Written by Edward J. Lakso
Directed by Alan Crosland, Jr.
First aired 02-Nov-1965
Episode 8 of Season 4


Saunders returns from patrol with one of his squad, a decorated veteran of Omaha Beach, under arrest. Stevens disobeyed a direct order, causing the squad to be trapped by a German machine gun and two men to be killed.


Through flashbacks, "Crossfire" shows the making and unmaking of a combat soldier. In this Frankenstein-type story, Stevens is Saunders' creation who he cannot control. As Hanley delves into the situation, Saunders relates how the two met on D-Day. Saunders took Gordon, a frightened private, and molded him into a soldier who would keep moving and kill Krauts.
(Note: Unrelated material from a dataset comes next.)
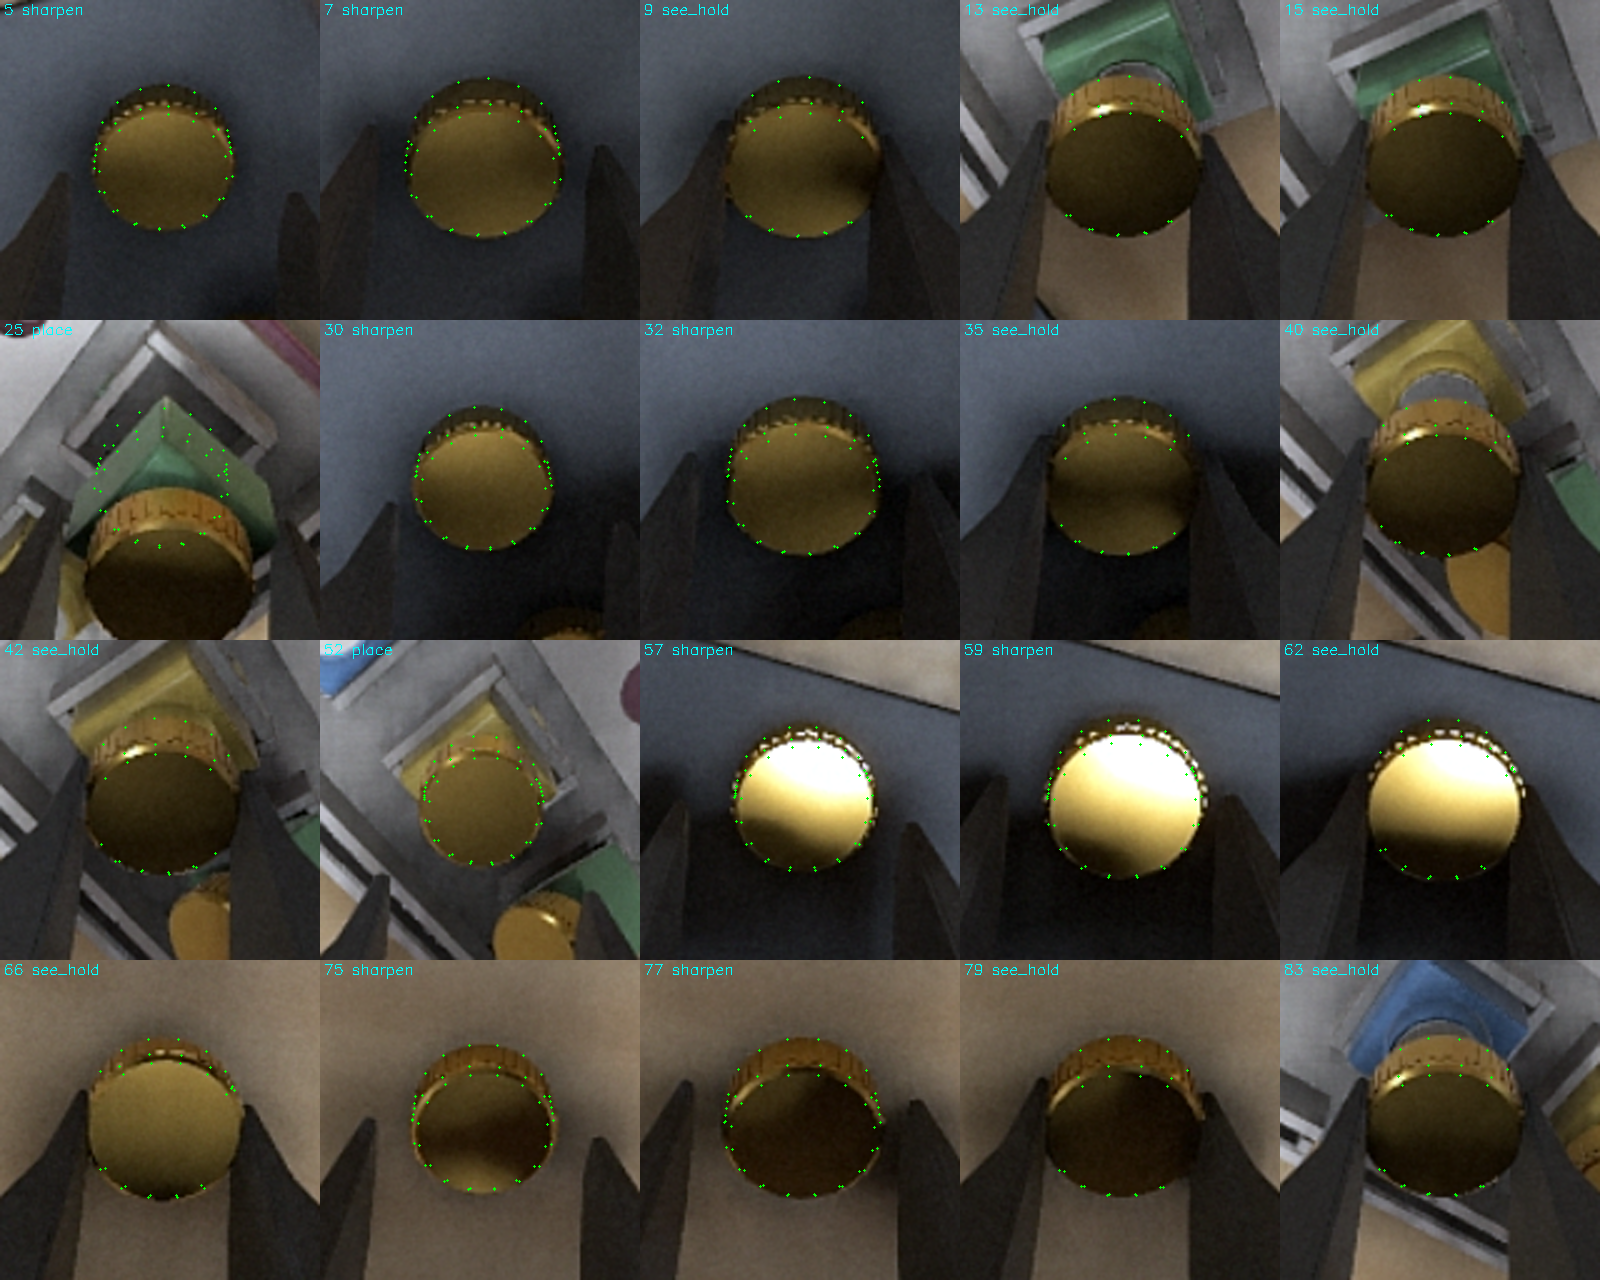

But the lesson was learned too well. By the time he is assigned to Saunders' squad, Stevens has developed a hair trigger and is trouble. The third flashback merges into the same scene that opened the show (and repeats ALL the footage the audience has already seen). Eventually, the script meanders back to the present and resolves itself.

In a television series that made some rather intrusive use of incidental music, this episode is the nadir. Normally, I am fond of the high-volume, often overpowering score. My tolerance was severely tested in the teaser. By second act, I laugh at the music instead of paying attention to the story. Low-tension scenes of men scurrying across fields have high-tension music, heavy on woodwinds and tympany. Every dramatic sentence is punctuated with a heavy downbeat and an occasion du-dum!

The D-Day flashback does not match "A Day in June." Saunders was not separated from Hanley and squad long enough to have had this encounter with Stevens. All fighting on Omaha Beach ceases when Saunders wipes out the single machine gun nest — however, in "A Day in June" he fights his way off the beach with his own squad while under continuing German machine gun fire.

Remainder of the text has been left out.